Examination of the effect of combined use of Er:YAG laser irradiation and mechanical force loading on bone metabolism using primary human gingival fibroblasts.

Abstract

Prolonged treatment and painful tooth movement are major problems for patients undergoing orthodontic treatment. Accelerating the movement of teeth leads to shortening of the treatment period, so various studies on the movement of teeth have been conducted in the field of orthodontics. In previous studies, we performed a fiber incision-like fiberotomy using an Er:YAG laser in rats and confirmed acceleration of tooth movement. Therefore, in this study, the effect of Er:YAG laser irradiation on human gingival fibroblasts was investigated in vitro. Human gingival fibroblasts (2.0 × 105 cells) were seeded in a 6-well plate and reached 80% confluence 24h later. A control group not undergoing any irradiation and 3 groups undergoing laser irradiation at 0.6W, 1.0W, and 1.2W were investigated. Laser irradiation was performed 24h after cell seeding.

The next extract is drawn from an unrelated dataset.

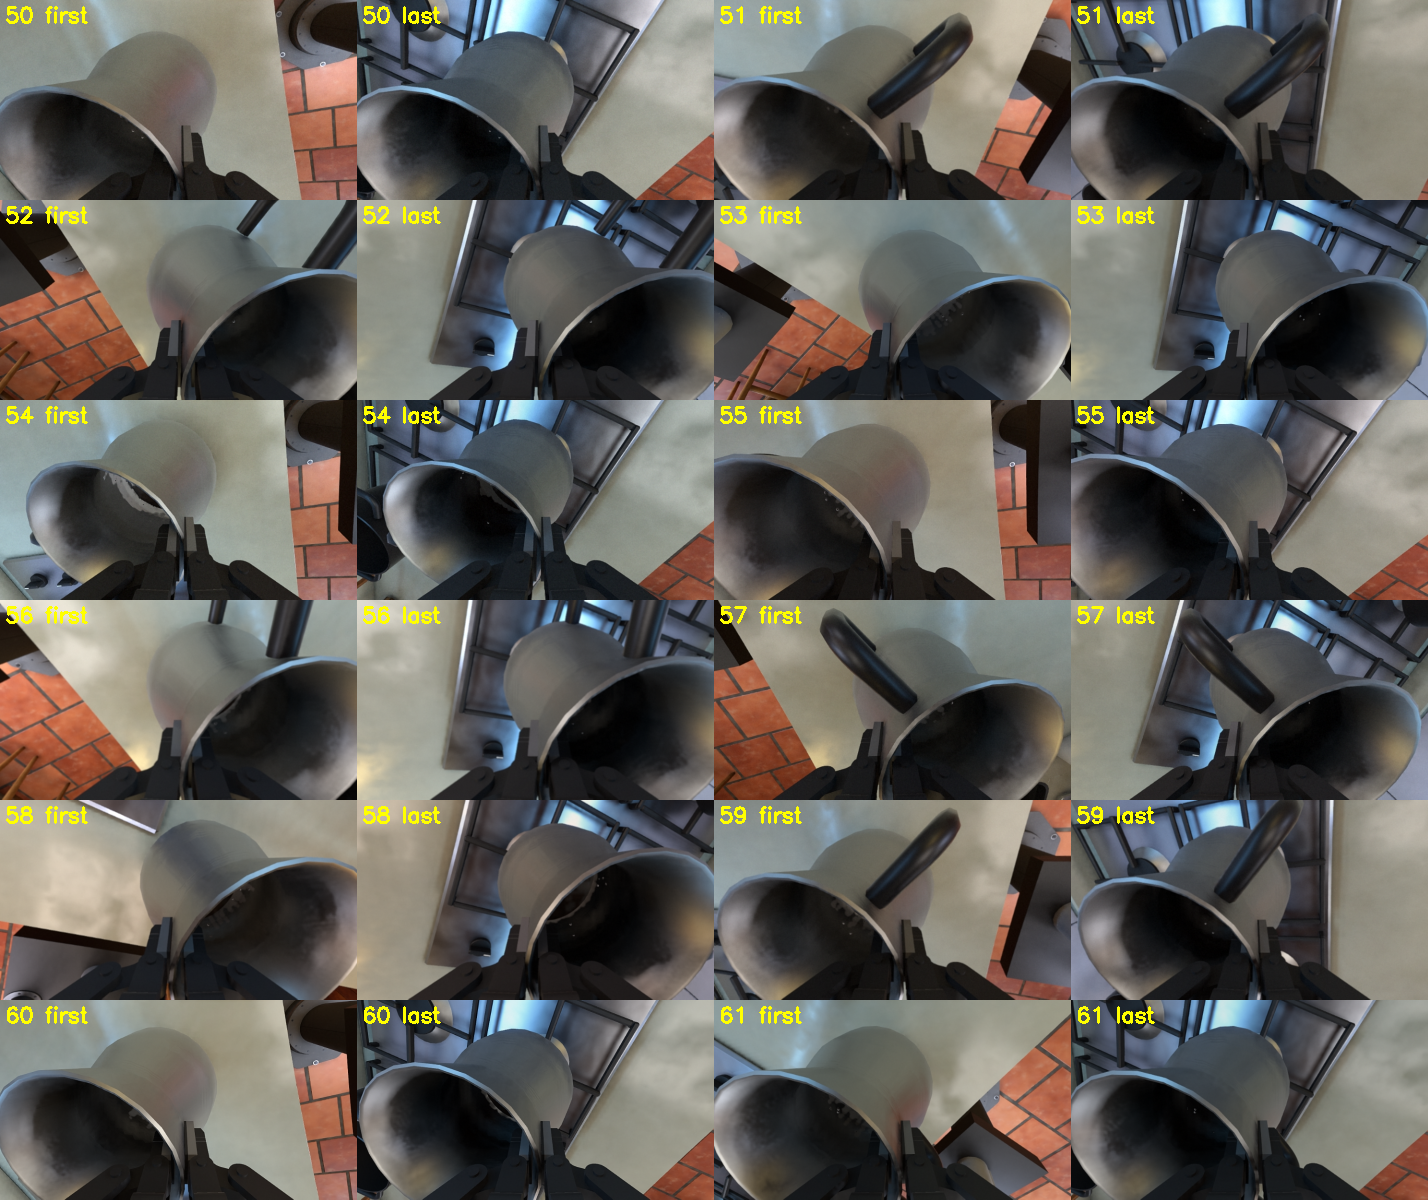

The cells were then recovered 24h later, and the cyclooxygenase-2 (COX-2), interleukin-1β (IL-1β), tumor necrosis factor-α (TNF-α), bone morphogenetic protein-2 (BMP-2), and BMP-4 genes were confirmed by PCR. In addition, a control group not undergoing any procedures, a group undergoing only Er:YAG laser irradiation, a group undergoing only centrifugal loading, and a group undergoing both Er:YAG laser irradiation and centrifugal force loading were investigated. After 24h, cells were collected and PCR was performed. Twenty-four hours after laser irradiation, gene expressions were examined by quantitative RT-PCR, which showed that the gene expressions of COX-2, IL-1β, TNF-α, BMP-2, and BMP-4 increased depending on the amount of irradiation energy, with the largest value at 1.2W. Gene expressions of COX-2, IL-1β, TNF-α, BMP-2, and BMP-4 were significantly higher in the laser with centrifugal load group than in the load group. These results suggest that genes related to bone metabolism are activated in human gingival fibroblasts when mechanical stimulation and laser irradiation are combined. This helps to elucidate the effects of Er:YAG laser irradiation during tooth movement.